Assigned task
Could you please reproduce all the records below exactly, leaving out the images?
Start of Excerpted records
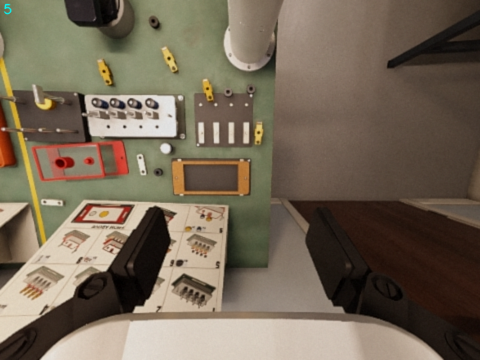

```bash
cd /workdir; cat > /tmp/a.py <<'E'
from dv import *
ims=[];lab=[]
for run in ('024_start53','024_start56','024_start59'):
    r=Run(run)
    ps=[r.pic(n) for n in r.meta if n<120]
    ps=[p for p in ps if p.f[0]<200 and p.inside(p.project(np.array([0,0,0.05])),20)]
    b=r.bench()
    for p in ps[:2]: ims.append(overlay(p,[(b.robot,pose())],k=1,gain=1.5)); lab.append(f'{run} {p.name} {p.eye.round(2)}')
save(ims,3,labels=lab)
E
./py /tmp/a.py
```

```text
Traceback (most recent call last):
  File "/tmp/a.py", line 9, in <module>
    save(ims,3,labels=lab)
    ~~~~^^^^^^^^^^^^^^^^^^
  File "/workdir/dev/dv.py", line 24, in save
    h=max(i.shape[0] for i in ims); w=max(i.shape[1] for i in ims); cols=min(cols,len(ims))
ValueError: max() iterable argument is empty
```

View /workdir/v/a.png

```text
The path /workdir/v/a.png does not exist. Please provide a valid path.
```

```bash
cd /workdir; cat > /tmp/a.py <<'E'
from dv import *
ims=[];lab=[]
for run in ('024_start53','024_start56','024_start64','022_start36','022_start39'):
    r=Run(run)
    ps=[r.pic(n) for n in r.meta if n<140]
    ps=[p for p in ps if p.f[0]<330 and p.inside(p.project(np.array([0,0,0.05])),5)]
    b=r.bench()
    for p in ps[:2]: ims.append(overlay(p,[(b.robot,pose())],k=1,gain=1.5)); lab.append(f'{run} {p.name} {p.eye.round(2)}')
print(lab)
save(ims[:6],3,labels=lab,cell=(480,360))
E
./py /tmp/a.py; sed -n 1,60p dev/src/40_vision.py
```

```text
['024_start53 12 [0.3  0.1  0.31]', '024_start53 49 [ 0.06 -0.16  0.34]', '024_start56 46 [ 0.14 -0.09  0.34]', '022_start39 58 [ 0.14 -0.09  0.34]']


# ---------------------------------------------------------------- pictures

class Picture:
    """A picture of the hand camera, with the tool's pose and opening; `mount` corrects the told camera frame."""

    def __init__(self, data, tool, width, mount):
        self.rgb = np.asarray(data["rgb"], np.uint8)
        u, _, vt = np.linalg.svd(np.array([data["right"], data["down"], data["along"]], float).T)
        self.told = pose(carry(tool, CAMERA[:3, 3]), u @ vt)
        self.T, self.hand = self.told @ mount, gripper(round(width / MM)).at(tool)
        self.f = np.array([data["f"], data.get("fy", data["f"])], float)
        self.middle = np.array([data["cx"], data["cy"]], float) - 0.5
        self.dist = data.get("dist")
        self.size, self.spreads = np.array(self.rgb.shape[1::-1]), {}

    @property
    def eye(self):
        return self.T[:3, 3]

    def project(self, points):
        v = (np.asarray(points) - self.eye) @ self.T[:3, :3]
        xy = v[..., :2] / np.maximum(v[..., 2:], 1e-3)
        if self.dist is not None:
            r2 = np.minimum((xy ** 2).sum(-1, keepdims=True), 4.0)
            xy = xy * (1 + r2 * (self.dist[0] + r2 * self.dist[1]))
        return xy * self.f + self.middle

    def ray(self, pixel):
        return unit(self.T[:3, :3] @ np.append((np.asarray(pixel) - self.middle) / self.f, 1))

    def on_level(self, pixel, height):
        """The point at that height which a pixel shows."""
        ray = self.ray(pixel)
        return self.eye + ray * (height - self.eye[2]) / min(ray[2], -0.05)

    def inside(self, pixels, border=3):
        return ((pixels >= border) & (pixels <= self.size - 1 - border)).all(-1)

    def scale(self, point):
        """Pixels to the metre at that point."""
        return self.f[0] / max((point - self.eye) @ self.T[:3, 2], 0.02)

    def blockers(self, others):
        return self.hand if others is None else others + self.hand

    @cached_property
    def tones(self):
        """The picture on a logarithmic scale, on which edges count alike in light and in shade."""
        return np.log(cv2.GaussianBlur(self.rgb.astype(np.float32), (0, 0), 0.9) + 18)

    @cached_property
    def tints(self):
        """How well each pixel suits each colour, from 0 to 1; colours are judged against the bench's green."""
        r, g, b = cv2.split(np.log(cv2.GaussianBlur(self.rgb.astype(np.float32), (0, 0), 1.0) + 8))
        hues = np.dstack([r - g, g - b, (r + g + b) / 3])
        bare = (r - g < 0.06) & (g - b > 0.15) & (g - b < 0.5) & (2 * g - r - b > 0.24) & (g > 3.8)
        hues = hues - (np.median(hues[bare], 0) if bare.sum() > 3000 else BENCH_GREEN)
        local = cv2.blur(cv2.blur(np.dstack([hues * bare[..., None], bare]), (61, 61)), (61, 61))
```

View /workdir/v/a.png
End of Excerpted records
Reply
```bash
cd /workdir; cat > /tmp/a.py <<'E'
from dv import *
ims=[];lab=[]
for run in ('024_start53','024_start56','024_start59'):
    r=Run(run)
    ps=[r.pic(n) for n in r.meta if n<120]
    ps=[p for p in ps if p.f[0]<200 and p.inside(p.project(np.array([0,0,0.05])),20)]
    b=r.bench()
    for p in ps[:2]: ims.append(overlay(p,[(b.robot,pose())],k=1,gain=1.5)); lab.append(f'{run} {p.name} {p.eye.round(2)}')
save(ims,3,labels=lab)
E
./py /tmp/a.py
```

```text
Traceback (most recent call last):
  File "/tmp/a.py", line 9, in <module>
    save(ims,3,labels=lab)
    ~~~~^^^^^^^^^^^^^^^^^^
  File "/workdir/dev/dv.py", line 24, in save
    h=max(i.shape[0] for i in ims); w=max(i.shape[1] for i in ims); cols=min(cols,len(ims))
ValueError: max() iterable argument is empty
```

View /workdir/v/a.png

```text
The path /workdir/v/a.png does not exist. Please provide a valid path.
```

```bash
cd /workdir; cat > /tmp/a.py <<'E'
from dv import *
ims=[];lab=[]
for run in ('024_start53','024_start56','024_start64','022_start36','022_start39'):
    r=Run(run)
    ps=[r.pic(n) for n in r.meta if n<140]
    ps=[p for p in ps if p.f[0]<330 and p.inside(p.project(np.array([0,0,0.05])),5)]
    b=r.bench()
    for p in ps[:2]: ims.append(overlay(p,[(b.robot,pose())],k=1,gain=1.5)); lab.append(f'{run} {p.name} {p.eye.round(2)}')
print(lab)
save(ims[:6],3,labels=lab,cell=(480,360))
E
./py /tmp/a.py; sed -n 1,60p dev/src/40_vision.py
```

```text
['024_start53 12 [0.3  0.1  0.31]', '024_start53 49 [ 0.06 -0.16  0.34]', '024_start56 46 [ 0.14 -0.09  0.34]', '022_start39 58 [ 0.14 -0.09  0.34]']


# ---------------------------------------------------------------- pictures

class Picture:
    """A picture of the hand camera, with the tool's pose and opening; `mount` corrects the told camera frame."""

    def __init__(self, data, tool, width, mount):
        self.rgb = np.asarray(data["rgb"], np.uint8)
        u, _, vt = np.linalg.svd(np.array([data["right"], data["down"], data["along"]], float).T)
        self.told = pose(carry(tool, CAMERA[:3, 3]), u @ vt)
        self.T, self.hand = self.told @ mount, gripper(round(width / MM)).at(tool)
        self.f = np.array([data["f"], data.get("fy", data["f"])], float)
        self.middle = np.array([data["cx"], data["cy"]], float) - 0.5
        self.dist = data.get("dist")
        self.size, self.spreads = np.array(self.rgb.shape[1::-1]), {}

    @property
    def eye(self):
        return self.T[:3, 3]

    def project(self, points):
        v = (np.asarray(points) - self.eye) @ self.T[:3, :3]
        xy = v[..., :2] / np.maximum(v[..., 2:], 1e-3)
        if self.dist is not None:
            r2 = np.minimum((xy ** 2).sum(-1, keepdims=True), 4.0)
            xy = xy * (1 + r2 * (self.dist[0] + r2 * self.dist[1]))
        return xy * self.f + self.middle

    def ray(self, pixel):
        return unit(self.T[:3, :3] @ np.append((np.asarray(pixel) - self.middle) / self.f, 1))

    def on_level(self, pixel, height):
        """The point at that height which a pixel shows."""
        ray = self.ray(pixel)
        return self.eye + ray * (height - self.eye[2]) / min(ray[2], -0.05)

    def inside(self, pixels, border=3):
        return ((pixels >= border) & (pixels <= self.size - 1 - border)).all(-1)

    def scale(self, point):
        """Pixels to the metre at that point."""
        return self.f[0] / max((point - self.eye) @ self.T[:3, 2], 0.02)

    def blockers(self, others):
        return self.hand if others is None else others + self.hand

    @cached_property
    def tones(self):
        """The picture on a logarithmic scale, on which edges count alike in light and in shade."""
        return np.log(cv2.GaussianBlur(self.rgb.astype(np.float32), (0, 0), 0.9) + 18)

    @cached_property
    def tints(self):
        """How well each pixel suits each colour, from 0 to 1; colours are judged against the bench's green."""
        r, g, b = cv2.split(np.log(cv2.GaussianBlur(self.rgb.astype(np.float32), (0, 0), 1.0) + 8))
        hues = np.dstack([r - g, g - b, (r + g + b) / 3])
        bare = (r - g < 0.06) & (g - b > 0.15) & (g - b < 0.5) & (2 * g - r - b > 0.24) & (g > 3.8)
        hues = hues - (np.median(hues[bare], 0) if bare.sum() > 3000 else BENCH_GREEN)
        local = cv2.blur(cv2.blur(np.dstack([hues * bare[..., None], bare]), (61, 61)), (61, 61))
```

View /workdir/v/a.png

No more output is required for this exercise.